Question: During her interview with the co-op board, a potential purchaser was asked if she has children. Is such a question illegal?
Answer: It's not illegal, but it is ill-advised, according to experts convened by Brick Underground. But before dealing with this specific question, let's start with some basic ground rules.
"In order to avoid baseless discrimination claims, a board should only agree to interview a prospective purchaser or tenant after a complete application has been submitted, and the board has determined that the applicant meets all of the applicable financial tests," says Jeffrey Reich, a partner at the law firm Schwartz Sladkus Reich Greenberg Atlas.
The board should avoid asking questions that could be perceived as running afoul of city, state and federal anti-discrimination laws, he adds. This would include questions about a prospective shareholder's age, citizenship, nationality, religion, race, gender, and marital status; it also includes whether or not they have children. You can see a list of all the classes protected under the city's Human Rights Law.

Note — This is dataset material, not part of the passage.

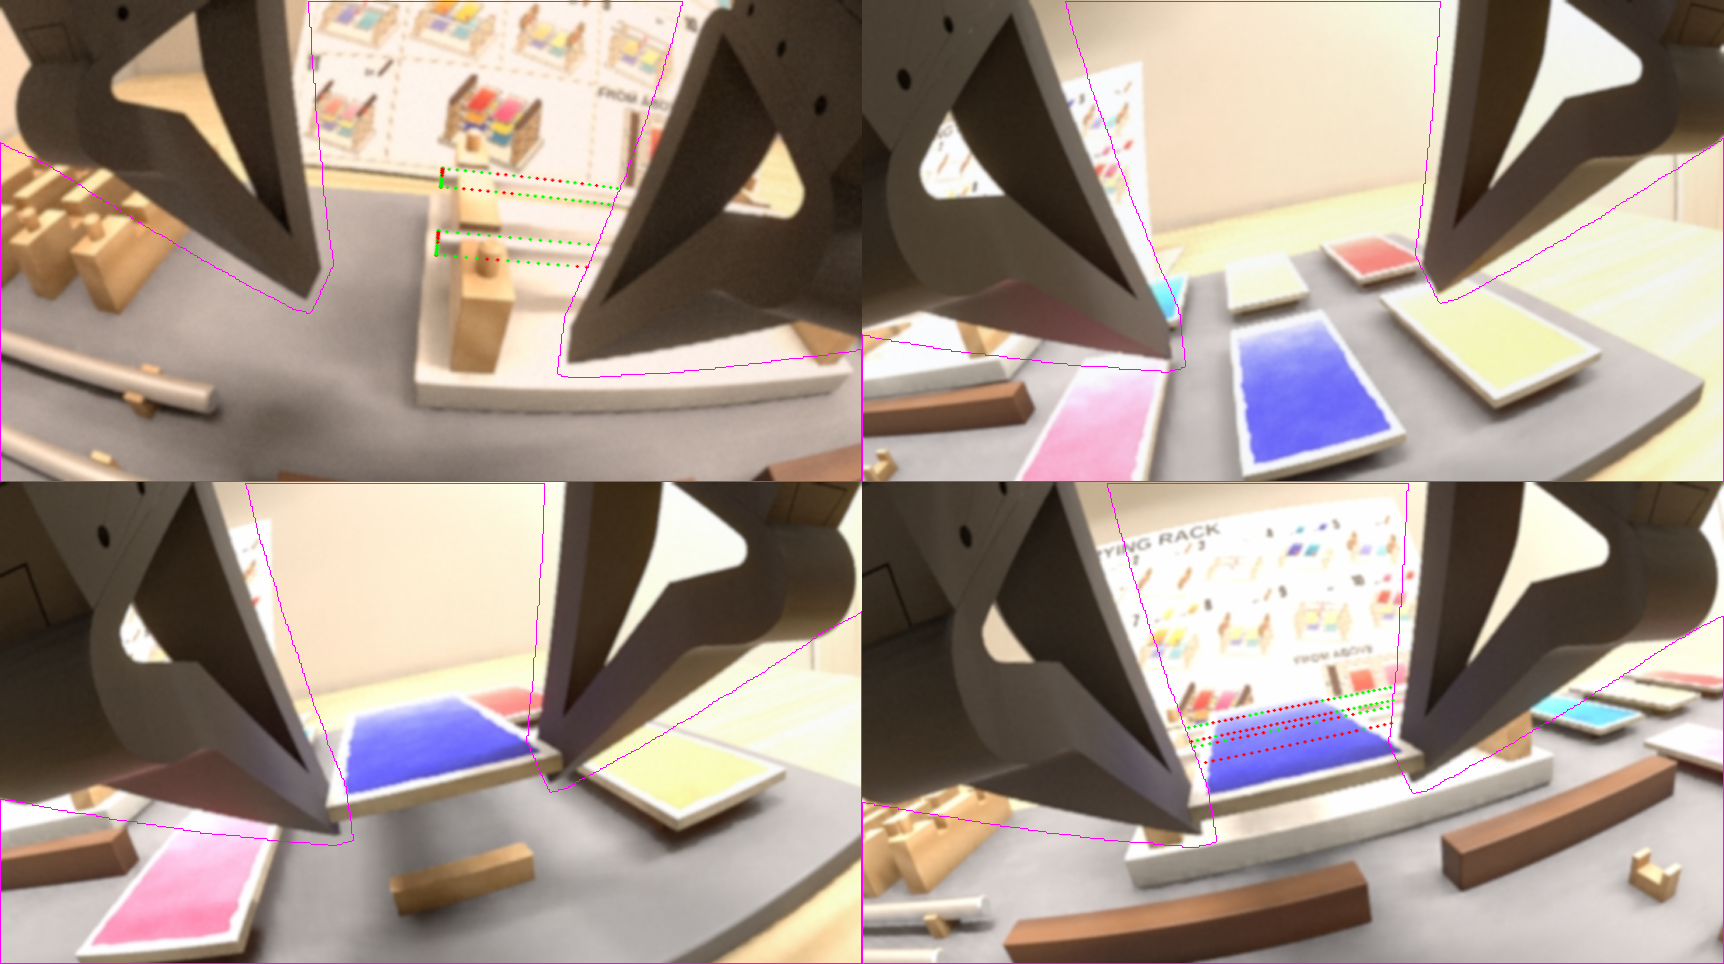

"The question about whether the writer has any children is one that I would counsel my board clients against asking," Reich says. "It is not that the question is illegal. It's just that should the applicant be rejected, the fact that the question was asked could form the basis of a discrimination claim."
Similarly, questions about whether an applicant plans to host overnight guests in the apartment could be perceived as digging for information on marital status, and it could also be basis for discrimination claims should the applicant be rejected.
So what can a board ask without fear of getting sued? Fair game for discussion at a co-op board interview includes matters such who will live in the apartment (but not direct questions about children) and whether the applicant has pets, Reich says. The board may also ask for clarification or explanation of any potential issues raised in the application; they might also provide information about the building and the neighborhood, and ask why an applicant wants to live there.
The bottom line: Even a perception of discrimination against a member of a protected class is something co-op boards should assiduously avoid.